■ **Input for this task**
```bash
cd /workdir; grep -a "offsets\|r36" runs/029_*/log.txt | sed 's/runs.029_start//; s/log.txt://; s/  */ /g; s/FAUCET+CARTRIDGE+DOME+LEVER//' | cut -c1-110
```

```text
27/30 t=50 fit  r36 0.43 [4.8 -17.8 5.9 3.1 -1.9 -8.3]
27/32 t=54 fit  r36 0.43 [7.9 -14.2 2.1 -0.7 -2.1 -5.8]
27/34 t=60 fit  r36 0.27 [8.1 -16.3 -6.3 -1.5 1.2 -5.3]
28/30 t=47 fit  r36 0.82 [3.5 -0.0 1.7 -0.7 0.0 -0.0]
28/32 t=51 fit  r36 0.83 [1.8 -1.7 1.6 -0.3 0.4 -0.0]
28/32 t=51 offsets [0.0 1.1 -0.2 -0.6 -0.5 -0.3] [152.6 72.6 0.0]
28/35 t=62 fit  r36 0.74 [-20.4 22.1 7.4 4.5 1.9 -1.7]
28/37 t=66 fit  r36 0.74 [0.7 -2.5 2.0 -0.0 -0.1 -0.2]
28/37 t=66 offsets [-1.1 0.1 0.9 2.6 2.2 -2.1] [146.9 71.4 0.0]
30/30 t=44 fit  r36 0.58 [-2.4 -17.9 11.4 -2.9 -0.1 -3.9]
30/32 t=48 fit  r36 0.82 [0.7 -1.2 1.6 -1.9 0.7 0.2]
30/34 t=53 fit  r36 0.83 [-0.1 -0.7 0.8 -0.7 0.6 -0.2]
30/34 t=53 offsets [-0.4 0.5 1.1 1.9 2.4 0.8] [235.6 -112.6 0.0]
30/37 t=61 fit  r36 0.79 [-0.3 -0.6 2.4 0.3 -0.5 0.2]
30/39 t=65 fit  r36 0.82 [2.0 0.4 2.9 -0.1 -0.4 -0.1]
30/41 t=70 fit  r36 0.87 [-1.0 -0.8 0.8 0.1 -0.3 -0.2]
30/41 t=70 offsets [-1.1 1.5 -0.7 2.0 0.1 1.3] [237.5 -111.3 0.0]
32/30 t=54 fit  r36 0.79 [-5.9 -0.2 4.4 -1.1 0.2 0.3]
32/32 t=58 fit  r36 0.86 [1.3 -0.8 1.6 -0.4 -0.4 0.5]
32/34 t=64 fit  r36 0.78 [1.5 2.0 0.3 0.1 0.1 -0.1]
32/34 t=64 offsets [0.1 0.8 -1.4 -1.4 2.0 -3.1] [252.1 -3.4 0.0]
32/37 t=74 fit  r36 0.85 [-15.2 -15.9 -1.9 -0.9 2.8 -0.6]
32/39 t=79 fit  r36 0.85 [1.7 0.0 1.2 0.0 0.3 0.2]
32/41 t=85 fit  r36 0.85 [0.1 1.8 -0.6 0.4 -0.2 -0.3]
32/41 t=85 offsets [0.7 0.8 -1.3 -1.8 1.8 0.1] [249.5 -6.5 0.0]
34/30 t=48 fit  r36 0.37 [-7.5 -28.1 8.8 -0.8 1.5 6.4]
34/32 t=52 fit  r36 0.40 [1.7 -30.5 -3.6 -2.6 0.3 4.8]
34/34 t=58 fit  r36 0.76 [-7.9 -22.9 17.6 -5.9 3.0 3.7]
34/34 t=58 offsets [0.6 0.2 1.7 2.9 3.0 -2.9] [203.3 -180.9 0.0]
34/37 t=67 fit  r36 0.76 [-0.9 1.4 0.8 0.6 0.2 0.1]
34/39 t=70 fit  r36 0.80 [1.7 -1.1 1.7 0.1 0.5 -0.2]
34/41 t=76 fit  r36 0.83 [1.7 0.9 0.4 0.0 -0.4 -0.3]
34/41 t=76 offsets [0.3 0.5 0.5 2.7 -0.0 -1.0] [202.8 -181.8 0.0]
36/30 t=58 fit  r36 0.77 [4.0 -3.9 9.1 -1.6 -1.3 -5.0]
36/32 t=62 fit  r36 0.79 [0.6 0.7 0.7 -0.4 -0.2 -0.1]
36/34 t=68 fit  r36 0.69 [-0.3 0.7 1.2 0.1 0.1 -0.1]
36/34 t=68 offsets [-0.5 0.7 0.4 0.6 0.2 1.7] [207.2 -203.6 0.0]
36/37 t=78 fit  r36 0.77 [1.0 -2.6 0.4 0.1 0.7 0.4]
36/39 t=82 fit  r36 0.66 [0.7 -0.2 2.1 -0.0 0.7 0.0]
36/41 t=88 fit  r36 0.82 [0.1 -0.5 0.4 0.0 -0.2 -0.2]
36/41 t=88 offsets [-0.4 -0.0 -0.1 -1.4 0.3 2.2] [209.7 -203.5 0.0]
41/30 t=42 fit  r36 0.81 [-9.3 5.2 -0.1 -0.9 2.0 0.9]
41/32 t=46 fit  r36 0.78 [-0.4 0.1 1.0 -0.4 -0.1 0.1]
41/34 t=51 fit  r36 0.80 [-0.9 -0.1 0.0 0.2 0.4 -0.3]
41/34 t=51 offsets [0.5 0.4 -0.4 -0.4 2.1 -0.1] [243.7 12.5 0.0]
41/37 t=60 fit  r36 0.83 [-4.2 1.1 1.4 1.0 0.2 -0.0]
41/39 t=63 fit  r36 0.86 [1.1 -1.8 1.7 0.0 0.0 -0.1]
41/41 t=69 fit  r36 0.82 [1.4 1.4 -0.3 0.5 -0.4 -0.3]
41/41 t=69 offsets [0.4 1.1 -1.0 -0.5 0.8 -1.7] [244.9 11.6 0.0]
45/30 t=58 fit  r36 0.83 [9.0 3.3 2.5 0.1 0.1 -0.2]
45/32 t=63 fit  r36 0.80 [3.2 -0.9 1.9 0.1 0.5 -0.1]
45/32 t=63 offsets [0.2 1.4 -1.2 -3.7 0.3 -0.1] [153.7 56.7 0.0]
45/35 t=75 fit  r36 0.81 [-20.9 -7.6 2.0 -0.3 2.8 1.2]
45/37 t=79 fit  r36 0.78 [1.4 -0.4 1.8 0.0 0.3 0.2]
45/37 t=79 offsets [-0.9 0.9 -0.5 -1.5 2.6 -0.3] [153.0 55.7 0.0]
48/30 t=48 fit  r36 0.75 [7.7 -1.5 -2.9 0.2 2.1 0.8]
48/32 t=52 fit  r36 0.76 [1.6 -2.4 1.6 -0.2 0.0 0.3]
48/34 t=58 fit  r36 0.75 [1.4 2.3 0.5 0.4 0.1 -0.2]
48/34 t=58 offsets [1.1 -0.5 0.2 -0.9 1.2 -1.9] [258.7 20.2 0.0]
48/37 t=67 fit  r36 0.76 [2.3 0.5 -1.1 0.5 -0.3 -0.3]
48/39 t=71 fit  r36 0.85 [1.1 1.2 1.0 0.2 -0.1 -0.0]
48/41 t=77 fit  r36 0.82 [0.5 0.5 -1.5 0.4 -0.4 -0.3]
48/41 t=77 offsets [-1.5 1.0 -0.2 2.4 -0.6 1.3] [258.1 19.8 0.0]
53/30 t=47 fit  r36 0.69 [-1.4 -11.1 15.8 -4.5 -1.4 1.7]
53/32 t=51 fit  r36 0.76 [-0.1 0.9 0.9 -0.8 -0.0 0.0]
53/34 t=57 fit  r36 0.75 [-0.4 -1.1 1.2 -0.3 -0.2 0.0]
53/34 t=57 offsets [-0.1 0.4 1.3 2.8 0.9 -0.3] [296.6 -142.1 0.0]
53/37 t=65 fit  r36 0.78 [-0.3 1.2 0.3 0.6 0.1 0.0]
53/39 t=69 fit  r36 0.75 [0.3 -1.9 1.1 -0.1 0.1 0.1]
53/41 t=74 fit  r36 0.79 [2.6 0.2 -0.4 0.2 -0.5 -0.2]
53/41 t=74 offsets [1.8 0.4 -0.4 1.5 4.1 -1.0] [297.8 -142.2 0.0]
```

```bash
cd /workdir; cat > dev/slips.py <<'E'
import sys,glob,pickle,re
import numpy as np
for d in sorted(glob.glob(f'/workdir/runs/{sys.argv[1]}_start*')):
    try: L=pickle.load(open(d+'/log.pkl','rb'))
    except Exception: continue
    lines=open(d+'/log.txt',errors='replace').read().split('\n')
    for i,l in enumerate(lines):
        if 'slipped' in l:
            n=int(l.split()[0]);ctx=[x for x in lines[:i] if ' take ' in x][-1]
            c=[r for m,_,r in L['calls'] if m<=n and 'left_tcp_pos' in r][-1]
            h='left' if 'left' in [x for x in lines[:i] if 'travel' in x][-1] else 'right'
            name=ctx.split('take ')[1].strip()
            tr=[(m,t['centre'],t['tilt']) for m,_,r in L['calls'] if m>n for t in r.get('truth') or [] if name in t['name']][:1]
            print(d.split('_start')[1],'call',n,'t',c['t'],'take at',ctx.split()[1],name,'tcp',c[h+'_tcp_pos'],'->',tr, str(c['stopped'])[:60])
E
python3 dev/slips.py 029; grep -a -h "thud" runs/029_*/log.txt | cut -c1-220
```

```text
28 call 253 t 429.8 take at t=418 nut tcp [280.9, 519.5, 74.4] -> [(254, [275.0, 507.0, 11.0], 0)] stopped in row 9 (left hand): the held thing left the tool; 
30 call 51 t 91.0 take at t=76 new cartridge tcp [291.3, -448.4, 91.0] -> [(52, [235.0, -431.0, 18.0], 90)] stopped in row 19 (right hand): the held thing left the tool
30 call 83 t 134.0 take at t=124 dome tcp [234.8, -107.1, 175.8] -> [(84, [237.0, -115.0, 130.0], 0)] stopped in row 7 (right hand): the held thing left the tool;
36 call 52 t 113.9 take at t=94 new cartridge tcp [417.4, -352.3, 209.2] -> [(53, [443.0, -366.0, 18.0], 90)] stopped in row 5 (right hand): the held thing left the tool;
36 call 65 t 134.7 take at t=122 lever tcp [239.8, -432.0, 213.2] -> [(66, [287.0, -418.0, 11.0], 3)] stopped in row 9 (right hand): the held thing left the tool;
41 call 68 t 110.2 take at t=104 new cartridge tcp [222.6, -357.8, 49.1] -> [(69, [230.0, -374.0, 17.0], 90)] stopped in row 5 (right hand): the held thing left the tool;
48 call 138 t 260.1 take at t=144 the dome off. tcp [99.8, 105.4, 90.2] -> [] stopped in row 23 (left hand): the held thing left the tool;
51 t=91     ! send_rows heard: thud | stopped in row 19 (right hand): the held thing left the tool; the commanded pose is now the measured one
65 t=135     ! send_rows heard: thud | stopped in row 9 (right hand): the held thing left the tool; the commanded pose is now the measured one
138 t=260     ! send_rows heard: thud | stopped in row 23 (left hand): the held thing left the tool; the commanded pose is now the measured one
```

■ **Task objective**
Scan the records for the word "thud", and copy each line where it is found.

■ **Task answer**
python3 dev/slips.py 029; grep -a -h "thud" runs/029_*/log.txt | cut -c1-220
51 t=91     ! send_rows heard: thud | stopped in row 19 (right hand): the held thing left the tool; the commanded pose is now the measured one
65 t=135     ! send_rows heard: thud | stopped in row 9 (right hand): the held thing left the tool; the commanded pose is now the measured one
138 t=260     ! send_rows heard: thud | stopped in row 23 (left hand): the held thing left the tool; the commanded pose is now the measured one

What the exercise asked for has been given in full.